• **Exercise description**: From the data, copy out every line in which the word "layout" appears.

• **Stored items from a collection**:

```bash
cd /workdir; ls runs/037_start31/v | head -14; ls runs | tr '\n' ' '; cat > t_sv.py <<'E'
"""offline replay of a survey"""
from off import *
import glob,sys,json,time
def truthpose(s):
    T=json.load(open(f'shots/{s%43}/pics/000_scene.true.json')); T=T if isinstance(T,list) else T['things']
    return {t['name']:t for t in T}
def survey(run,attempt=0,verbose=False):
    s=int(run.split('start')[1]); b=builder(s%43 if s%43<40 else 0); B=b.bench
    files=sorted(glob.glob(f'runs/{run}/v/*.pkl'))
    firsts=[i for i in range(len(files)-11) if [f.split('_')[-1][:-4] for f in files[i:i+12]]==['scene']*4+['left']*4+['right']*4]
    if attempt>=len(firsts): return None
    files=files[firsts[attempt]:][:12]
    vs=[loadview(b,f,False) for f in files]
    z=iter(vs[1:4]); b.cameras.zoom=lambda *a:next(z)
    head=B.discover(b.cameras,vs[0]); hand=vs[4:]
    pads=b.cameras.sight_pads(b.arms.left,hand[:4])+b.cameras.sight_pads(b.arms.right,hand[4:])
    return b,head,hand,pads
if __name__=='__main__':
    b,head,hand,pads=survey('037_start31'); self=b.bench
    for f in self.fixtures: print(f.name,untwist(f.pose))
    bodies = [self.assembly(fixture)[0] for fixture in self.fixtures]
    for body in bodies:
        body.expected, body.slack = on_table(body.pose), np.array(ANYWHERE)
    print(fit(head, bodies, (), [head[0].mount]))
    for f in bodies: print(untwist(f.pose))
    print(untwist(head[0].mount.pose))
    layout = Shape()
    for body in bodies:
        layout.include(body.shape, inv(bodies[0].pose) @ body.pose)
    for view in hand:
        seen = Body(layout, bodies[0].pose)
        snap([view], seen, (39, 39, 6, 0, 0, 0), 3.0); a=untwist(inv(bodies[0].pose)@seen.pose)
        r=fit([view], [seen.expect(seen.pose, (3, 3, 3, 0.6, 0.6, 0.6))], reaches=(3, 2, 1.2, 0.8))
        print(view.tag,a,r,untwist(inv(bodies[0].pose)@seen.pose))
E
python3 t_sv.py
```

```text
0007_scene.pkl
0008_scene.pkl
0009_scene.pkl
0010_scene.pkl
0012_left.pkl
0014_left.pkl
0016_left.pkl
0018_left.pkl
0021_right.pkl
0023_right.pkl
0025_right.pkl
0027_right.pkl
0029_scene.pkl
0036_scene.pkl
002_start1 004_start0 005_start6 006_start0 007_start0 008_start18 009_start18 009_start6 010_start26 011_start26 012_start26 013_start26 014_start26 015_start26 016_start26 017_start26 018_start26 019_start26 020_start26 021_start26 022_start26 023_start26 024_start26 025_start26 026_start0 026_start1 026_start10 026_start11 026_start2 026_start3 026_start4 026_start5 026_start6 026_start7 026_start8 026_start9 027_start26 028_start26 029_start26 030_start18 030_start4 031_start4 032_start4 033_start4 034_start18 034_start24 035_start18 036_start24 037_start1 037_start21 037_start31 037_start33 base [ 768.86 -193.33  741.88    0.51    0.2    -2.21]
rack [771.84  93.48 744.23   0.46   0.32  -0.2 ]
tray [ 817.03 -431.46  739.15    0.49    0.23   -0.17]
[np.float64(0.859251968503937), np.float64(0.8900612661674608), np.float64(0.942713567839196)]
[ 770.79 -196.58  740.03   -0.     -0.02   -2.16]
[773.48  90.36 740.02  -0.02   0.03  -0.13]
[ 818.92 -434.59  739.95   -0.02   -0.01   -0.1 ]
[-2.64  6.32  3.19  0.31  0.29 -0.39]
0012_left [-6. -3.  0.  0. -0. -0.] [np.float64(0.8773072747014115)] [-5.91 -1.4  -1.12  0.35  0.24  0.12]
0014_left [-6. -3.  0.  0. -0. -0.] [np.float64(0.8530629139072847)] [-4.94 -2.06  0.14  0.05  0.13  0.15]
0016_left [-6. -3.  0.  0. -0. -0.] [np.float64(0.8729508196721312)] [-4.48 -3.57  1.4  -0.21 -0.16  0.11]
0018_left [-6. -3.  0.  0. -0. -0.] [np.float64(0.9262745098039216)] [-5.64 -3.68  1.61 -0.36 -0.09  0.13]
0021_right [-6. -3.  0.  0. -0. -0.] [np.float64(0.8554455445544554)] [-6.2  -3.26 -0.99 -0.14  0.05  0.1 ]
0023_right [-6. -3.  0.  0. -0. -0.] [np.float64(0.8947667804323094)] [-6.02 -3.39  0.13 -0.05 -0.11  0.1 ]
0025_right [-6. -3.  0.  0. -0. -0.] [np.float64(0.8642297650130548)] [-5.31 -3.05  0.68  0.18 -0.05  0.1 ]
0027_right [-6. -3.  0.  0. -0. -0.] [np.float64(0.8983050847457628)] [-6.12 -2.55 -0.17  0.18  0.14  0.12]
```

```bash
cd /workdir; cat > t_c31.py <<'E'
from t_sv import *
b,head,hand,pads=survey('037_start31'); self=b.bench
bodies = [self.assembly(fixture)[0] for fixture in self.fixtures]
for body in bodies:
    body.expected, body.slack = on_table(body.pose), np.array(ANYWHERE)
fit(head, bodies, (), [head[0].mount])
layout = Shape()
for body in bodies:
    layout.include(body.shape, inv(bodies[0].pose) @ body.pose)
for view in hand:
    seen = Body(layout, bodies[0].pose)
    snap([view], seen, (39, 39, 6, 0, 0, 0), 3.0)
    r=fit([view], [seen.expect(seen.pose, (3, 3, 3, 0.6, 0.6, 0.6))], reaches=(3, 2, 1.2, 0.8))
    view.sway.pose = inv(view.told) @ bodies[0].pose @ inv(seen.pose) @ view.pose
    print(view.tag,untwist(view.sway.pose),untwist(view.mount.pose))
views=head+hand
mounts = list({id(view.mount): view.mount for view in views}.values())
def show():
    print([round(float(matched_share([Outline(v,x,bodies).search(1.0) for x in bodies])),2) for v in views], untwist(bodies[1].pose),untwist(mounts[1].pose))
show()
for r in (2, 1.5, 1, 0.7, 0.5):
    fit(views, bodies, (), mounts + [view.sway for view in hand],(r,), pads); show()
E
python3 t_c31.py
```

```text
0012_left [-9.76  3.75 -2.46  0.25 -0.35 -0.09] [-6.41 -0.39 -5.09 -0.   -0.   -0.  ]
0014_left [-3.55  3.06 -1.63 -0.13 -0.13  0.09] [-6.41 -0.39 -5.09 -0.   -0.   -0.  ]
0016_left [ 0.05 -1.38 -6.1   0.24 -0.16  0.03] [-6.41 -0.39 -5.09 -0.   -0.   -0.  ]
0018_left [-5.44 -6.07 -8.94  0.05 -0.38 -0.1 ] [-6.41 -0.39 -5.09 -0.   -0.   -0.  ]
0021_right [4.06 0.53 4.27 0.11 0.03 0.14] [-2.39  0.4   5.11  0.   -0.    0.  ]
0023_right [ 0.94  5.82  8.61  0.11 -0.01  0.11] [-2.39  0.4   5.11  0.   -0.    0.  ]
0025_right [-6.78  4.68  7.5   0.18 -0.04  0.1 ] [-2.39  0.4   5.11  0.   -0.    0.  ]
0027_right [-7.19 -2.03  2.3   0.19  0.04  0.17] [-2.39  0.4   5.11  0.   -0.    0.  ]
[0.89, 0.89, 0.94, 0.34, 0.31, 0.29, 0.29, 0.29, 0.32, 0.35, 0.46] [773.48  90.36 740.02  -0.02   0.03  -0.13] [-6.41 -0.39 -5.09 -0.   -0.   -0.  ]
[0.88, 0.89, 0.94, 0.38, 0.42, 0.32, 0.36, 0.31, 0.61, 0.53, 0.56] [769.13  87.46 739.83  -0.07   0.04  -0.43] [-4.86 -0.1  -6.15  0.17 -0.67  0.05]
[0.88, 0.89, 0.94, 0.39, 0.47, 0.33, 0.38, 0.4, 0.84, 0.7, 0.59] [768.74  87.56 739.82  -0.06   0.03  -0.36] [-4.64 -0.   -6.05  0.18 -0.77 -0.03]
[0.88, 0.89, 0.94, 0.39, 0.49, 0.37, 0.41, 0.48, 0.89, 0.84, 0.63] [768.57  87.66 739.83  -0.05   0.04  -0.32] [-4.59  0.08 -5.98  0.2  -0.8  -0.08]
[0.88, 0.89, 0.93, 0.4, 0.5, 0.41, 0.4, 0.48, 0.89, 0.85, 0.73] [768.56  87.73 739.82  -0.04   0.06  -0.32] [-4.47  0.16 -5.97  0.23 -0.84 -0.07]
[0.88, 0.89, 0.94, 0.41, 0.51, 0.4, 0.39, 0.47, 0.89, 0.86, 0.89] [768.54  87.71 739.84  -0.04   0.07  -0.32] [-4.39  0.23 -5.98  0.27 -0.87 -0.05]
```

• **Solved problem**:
    layout = Shape()
        layout.include(body.shape, inv(bodies[0].pose) @ body.pose)
        seen = Body(layout, bodies[0].pose)
layout = Shape()
    layout.include(body.shape, inv(bodies[0].pose) @ body.pose)
    seen = Body(layout, bodies[0].pose)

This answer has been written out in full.